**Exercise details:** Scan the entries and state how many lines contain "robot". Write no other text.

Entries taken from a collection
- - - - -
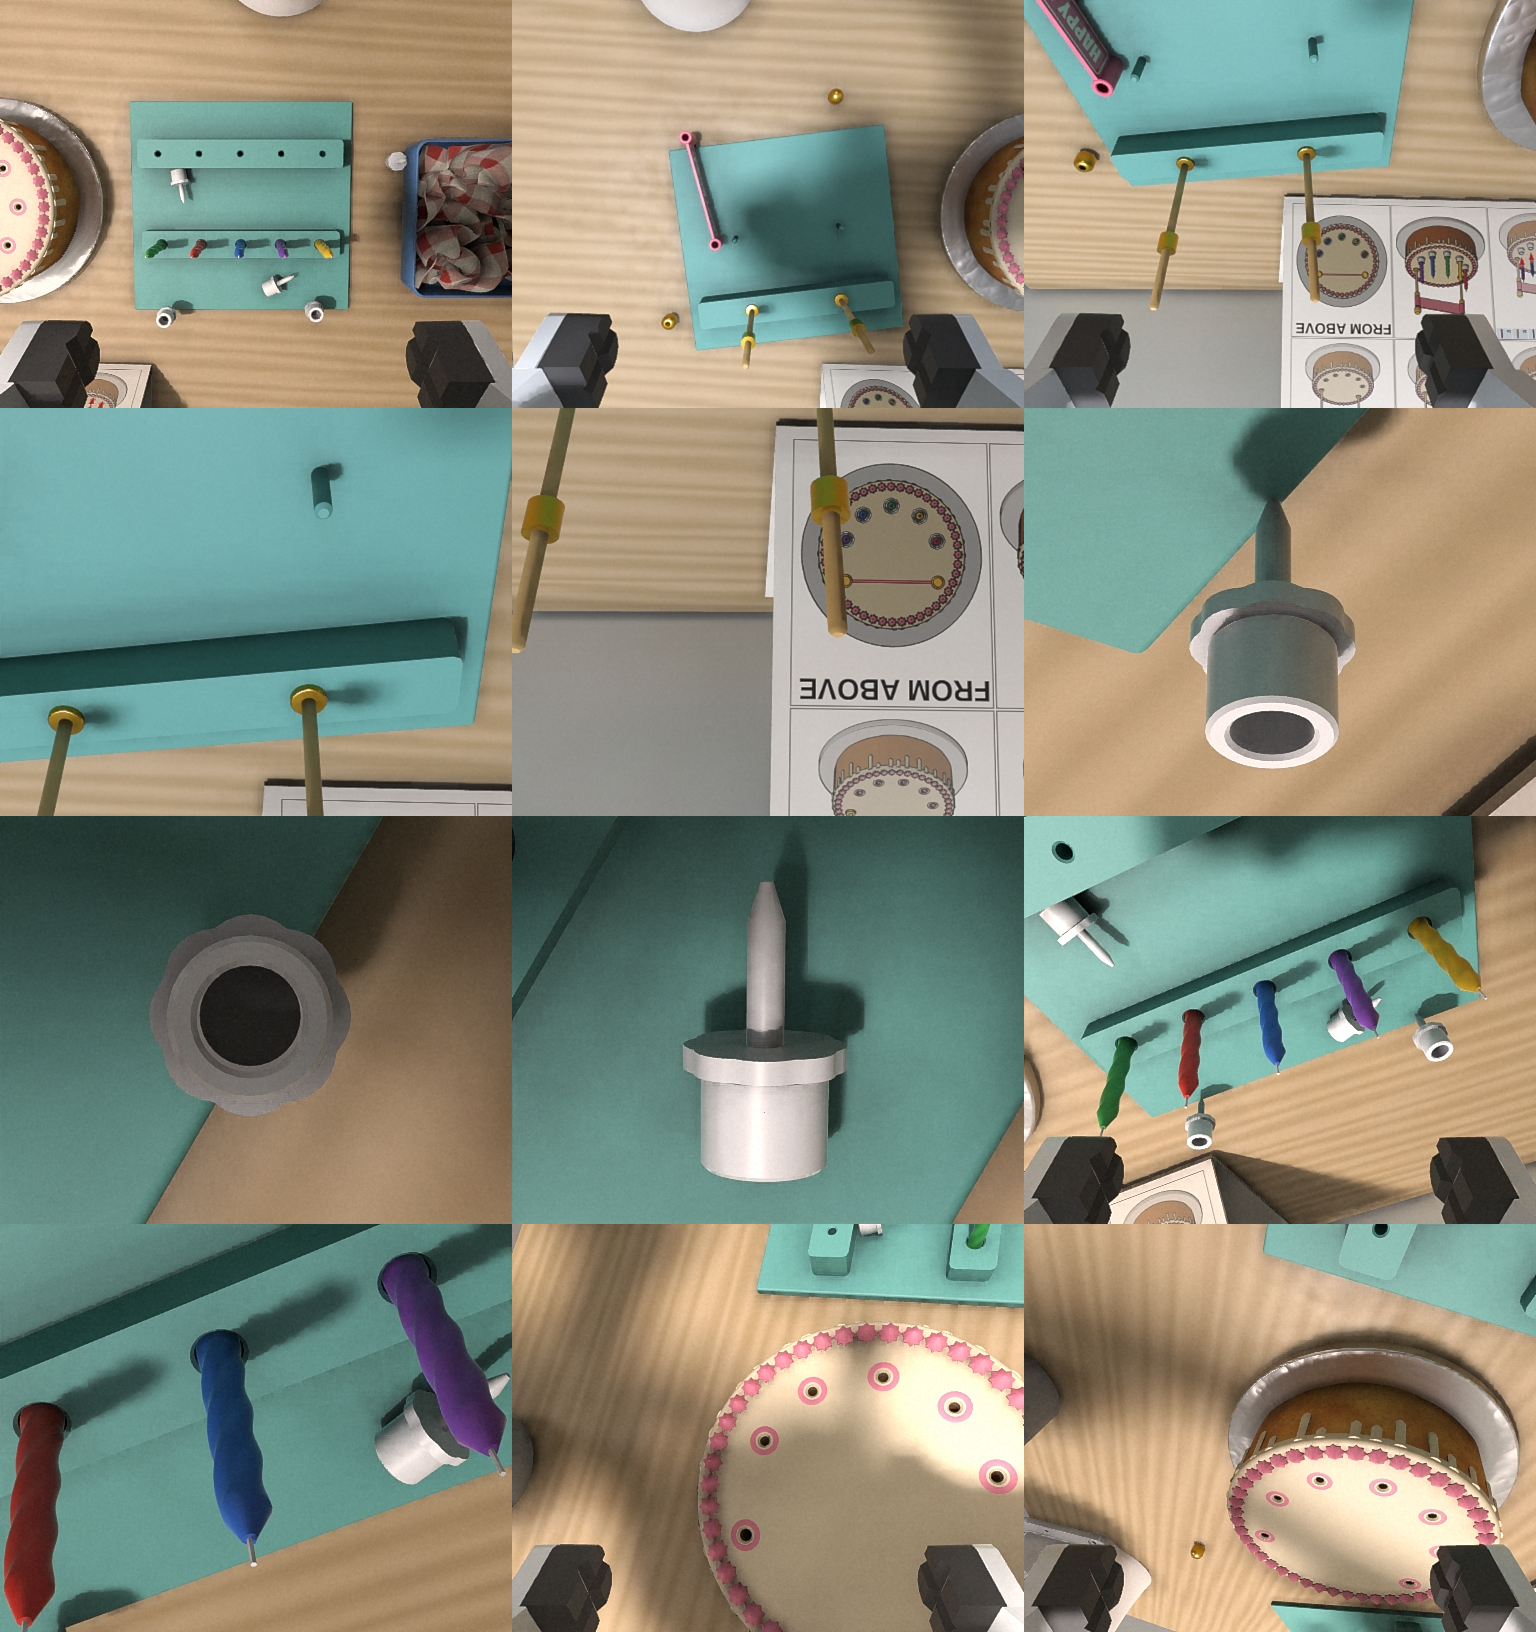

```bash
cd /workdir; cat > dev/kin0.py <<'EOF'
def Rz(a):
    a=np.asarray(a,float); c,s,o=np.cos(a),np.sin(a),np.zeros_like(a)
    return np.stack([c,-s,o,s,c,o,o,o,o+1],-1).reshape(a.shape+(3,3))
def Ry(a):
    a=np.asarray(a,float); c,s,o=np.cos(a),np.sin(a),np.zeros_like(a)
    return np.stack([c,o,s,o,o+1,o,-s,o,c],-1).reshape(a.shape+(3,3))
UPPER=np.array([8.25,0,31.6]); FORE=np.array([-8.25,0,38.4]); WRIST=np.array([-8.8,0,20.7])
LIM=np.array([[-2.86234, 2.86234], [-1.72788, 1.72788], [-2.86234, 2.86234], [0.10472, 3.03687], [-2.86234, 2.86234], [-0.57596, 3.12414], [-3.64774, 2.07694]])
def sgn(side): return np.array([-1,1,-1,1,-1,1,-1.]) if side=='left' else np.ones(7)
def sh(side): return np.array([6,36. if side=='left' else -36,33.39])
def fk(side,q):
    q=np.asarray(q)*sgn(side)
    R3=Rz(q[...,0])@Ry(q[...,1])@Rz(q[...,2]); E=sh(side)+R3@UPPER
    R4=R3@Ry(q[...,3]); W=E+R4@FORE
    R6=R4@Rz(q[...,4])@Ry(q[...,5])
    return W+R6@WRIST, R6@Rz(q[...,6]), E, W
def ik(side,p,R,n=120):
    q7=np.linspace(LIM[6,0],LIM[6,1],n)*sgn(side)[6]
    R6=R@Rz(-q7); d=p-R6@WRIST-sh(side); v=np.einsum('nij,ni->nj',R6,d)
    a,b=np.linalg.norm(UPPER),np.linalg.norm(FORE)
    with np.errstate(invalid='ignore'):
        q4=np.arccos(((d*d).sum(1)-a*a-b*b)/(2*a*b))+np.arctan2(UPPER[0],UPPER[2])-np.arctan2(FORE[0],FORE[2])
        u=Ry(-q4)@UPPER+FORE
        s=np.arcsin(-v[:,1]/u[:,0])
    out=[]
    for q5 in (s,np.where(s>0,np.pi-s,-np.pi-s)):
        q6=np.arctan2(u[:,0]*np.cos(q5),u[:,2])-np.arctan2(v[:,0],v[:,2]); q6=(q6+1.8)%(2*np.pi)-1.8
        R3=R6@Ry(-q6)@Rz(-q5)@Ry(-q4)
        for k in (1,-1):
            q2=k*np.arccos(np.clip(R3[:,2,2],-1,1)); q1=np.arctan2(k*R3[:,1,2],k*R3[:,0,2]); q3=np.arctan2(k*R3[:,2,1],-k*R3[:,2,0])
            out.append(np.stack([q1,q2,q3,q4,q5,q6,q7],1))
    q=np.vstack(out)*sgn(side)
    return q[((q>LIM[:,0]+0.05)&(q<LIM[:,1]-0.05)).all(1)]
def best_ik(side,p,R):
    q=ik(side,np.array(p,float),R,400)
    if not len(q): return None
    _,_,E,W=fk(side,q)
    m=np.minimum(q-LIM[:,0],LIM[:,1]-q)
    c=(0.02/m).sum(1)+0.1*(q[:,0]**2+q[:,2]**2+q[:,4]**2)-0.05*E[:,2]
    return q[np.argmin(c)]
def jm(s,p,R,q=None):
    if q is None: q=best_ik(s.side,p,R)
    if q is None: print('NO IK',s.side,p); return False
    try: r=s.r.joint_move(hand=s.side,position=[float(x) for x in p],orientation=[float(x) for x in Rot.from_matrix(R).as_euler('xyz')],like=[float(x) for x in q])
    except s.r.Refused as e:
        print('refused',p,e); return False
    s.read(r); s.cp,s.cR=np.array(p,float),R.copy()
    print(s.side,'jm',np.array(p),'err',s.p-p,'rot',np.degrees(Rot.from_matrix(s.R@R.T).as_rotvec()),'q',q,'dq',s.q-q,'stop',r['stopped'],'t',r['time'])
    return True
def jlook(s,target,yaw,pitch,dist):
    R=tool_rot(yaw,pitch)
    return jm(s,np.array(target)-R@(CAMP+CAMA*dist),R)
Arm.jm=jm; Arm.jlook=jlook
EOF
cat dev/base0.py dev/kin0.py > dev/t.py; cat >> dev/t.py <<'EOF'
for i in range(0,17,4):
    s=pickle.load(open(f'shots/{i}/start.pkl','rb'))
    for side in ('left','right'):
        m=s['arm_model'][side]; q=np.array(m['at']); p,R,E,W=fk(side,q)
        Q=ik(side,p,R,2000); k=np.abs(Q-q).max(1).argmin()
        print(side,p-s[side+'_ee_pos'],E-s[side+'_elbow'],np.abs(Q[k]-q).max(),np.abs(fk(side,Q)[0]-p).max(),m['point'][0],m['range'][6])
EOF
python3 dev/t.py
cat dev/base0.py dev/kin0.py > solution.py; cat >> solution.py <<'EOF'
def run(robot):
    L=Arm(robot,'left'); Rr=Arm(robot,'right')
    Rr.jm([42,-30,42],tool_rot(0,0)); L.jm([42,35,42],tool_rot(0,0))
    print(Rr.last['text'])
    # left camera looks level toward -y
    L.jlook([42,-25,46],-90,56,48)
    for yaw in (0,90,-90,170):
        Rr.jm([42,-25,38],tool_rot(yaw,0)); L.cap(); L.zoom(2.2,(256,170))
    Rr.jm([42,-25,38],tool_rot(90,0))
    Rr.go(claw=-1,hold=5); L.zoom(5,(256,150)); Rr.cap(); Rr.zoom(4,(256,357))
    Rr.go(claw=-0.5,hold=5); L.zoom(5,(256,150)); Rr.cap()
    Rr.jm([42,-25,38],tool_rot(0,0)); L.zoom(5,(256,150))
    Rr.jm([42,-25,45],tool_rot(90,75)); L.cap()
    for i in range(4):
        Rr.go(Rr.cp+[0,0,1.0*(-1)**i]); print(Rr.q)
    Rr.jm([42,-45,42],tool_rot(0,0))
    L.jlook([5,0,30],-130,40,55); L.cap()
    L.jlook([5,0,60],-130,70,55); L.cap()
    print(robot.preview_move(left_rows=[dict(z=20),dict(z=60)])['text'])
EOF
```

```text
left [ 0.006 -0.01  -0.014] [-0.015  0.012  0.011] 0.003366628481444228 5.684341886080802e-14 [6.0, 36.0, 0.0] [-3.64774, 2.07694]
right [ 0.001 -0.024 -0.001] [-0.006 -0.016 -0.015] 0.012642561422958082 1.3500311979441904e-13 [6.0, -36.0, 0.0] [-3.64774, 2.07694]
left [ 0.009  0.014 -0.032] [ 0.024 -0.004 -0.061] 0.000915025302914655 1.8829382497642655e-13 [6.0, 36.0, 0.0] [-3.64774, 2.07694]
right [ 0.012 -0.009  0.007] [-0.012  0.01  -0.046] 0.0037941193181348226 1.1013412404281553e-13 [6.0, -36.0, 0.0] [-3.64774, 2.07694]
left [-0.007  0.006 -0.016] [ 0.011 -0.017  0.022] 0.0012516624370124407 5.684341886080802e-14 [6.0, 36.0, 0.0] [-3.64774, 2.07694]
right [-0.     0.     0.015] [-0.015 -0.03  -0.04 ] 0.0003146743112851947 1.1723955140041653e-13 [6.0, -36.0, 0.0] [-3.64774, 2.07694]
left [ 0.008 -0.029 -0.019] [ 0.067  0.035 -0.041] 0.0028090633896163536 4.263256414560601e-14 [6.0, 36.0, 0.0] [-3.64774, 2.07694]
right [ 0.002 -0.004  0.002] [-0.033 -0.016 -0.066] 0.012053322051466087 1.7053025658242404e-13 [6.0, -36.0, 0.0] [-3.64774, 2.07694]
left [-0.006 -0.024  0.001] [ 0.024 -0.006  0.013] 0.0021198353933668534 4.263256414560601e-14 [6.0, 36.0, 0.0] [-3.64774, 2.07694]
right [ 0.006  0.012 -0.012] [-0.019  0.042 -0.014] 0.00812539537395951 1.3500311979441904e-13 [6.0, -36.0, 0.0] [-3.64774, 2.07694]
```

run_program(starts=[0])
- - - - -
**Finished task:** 3